15.6.2.1908 N>R n-to-r TOOLS EXT

1. the user can not rely on what data format gets pushed onto the return stack, and 2) something gets pushed on to the return stack and should not be meddled with.

When i is unknown, the data type symbol i*x already meets these both goals.

What is wrong in the diagram is that it assumes to take i*n from the data stack.

A correct variant: ( i*x +n -- ) ( R: -- j*x +n )

The ( in +n -- ) part is wrong. It's either ( nx +n -- ) or, if we say that i*x just means an arbitrary number of (i.e., not necessarily i) stack items, then it should be ( x1 ... xn +n -- ).

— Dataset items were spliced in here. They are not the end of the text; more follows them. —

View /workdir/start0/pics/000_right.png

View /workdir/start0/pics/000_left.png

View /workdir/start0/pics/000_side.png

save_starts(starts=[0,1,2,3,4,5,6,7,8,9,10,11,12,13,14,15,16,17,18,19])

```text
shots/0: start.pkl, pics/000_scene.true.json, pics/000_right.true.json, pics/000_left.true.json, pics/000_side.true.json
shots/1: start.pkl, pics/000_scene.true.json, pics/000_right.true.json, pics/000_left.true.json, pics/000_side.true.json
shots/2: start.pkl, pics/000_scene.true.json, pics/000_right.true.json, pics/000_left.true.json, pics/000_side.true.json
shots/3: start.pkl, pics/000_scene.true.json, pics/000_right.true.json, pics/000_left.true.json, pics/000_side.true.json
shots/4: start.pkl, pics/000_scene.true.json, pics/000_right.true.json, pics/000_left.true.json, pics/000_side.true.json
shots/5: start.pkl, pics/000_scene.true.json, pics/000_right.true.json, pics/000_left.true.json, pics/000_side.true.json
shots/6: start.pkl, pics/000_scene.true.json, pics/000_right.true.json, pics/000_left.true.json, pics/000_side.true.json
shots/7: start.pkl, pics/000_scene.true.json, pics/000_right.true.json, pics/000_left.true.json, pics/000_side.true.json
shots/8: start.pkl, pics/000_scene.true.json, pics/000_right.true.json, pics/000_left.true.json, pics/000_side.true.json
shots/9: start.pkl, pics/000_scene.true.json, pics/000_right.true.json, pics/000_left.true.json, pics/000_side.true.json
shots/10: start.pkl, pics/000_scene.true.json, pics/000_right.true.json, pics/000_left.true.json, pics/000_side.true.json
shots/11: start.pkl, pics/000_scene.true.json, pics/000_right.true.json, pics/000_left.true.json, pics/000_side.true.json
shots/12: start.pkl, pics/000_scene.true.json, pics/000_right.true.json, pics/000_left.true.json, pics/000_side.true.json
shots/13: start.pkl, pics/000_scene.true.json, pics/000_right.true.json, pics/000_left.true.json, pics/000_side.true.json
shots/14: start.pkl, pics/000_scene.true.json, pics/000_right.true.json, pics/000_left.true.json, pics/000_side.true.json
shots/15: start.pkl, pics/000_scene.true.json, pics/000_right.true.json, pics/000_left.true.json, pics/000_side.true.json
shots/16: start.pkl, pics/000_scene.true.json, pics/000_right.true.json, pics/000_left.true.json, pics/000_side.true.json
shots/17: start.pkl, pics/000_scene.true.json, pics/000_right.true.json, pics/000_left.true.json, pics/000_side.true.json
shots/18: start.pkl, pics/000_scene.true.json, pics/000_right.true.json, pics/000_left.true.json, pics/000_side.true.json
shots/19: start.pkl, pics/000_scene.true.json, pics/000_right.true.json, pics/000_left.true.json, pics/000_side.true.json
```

I suppose that i=n follows from the statement "Remove n+1 items from the data stack".

The diagram ( x1 ... xn +n -- ) seems incorrect for the case n=0, since it starts from 1, and implies at least one x. Although, the diagrams for GET-ORDER and SET-ORDER have the same problem.

Concerning order of numbering, in other similar cases it's ascending towards the bottom of the stack (see ROLL or GET-ORDER).

So, taking into account that in all other cases, if the number of items is known beforehand in run-time then the notation ( x_[n] x_[n-1] ... is used (i.e., not i*x), a better variant could be:

• N>R ( x_n ... x_1 n | 0 -- )
• NR> ( -- x_n ... x_1 n | 0 )

It's obvious that n>1, so it's not necessary to indicate that n>0 via +n data type. Maybe it's even better to use the data type u instead of n for these words.

And then a correction for GET-ORDER and SET-ORDER:

• GET-ORDER ( -- wid_n ... wid_1 n | 0 )
• SET-ORDER ( wid_n ... wid_1 n | 0 | -1 -- )

that n>0 via +n data type.

Correction:

that n ≥ 0 via +n data type.

And n ≥ 1, correspondingly.

Including a diagram for the return stack, and using u instead of n, we get:

• N>R ( x_n ... x_1 u | 0 -- ) ( R: -- j*x u | 0 )
• NR> ( -- x_n ... x_1 u | 0 ) ( R: j*x u | 0 -- )

I still think that a variant based on i*x is correct too, and far better readable:

• N>R ( i*x u -- ) ( R: -- j*x u )
• NR> ( -- i*x u ) ( R: j*x u -- )

And from the specification should be clear that i=u, but j is unknown.

I think what I mean to say is if, as a stack-constrained system, I choose to use a buffer to store the items and place a reference to the buffer on the return stack, my stack notation would be:

N>R ( i*n +n -- ) ( R: -- pBuf )

Given that the rationale says that I can do that, I don't think the documentation should imply anything about the format of the data on the return stack after the call except that some opaque data exists there, much like what the stack notation for DO and LOOP say.

Even when a buffer is used, the spec requires to put the number of items on the top of the return stack. I.e., only the part j*x may vary. So a possible variant for actual implementation is: N>R ( i*x +n -- ) ( R: -- addr.buf +n ) NB: add.buf is a subtype of j*x, given that j is undetermined.

Of course, a new implementation-dependent data type nr-sys can be introduced into the specification, so the stack diagrams will be:

• N>R ( u*x u -- ) ( R: -- nr-sys u )
• NR> ( -- u*x u ) ( R: nr-sys u -- )

But you have to provide another rationale for that — since the data type j*r already meets the goals you mentioned before.

With enough reason, the spec can be even changed in a backward-incompatible way as:

• N>R ( u*x u -- ) ( R: -- nr-sys )
• NR> ( -- u*x u ) ( R: nr-sys -- )

Ah! Now I understand what you were saying. It was not immediately clear to me that j*x could mean nr-sys, or that the rationale was saying that just pushing nr-sys was not an option. I read the statement to mean that it was an option. I definitely think that:

( x<sup>n ... x<sup>1 +n -- ) ( R: -- nr-sys +n )

would be a much clearer stack notation, for what it's worth. It also feels like there should be some mention of an ambiguous condition if n<0.

It also feels like there should be some mention of an ambiguous condition if n<0.

This part is already made clear in the stack effect: the symbol +n means "non-negative number". Giving any word a value of an inappropriate type always results in an ambiguous condition, so I don't think it needs to be re-stated in the prose. (It would probably be wise for standard systems to declare how they handle this particular case, but standard programs will respect the type constraints of the standard.)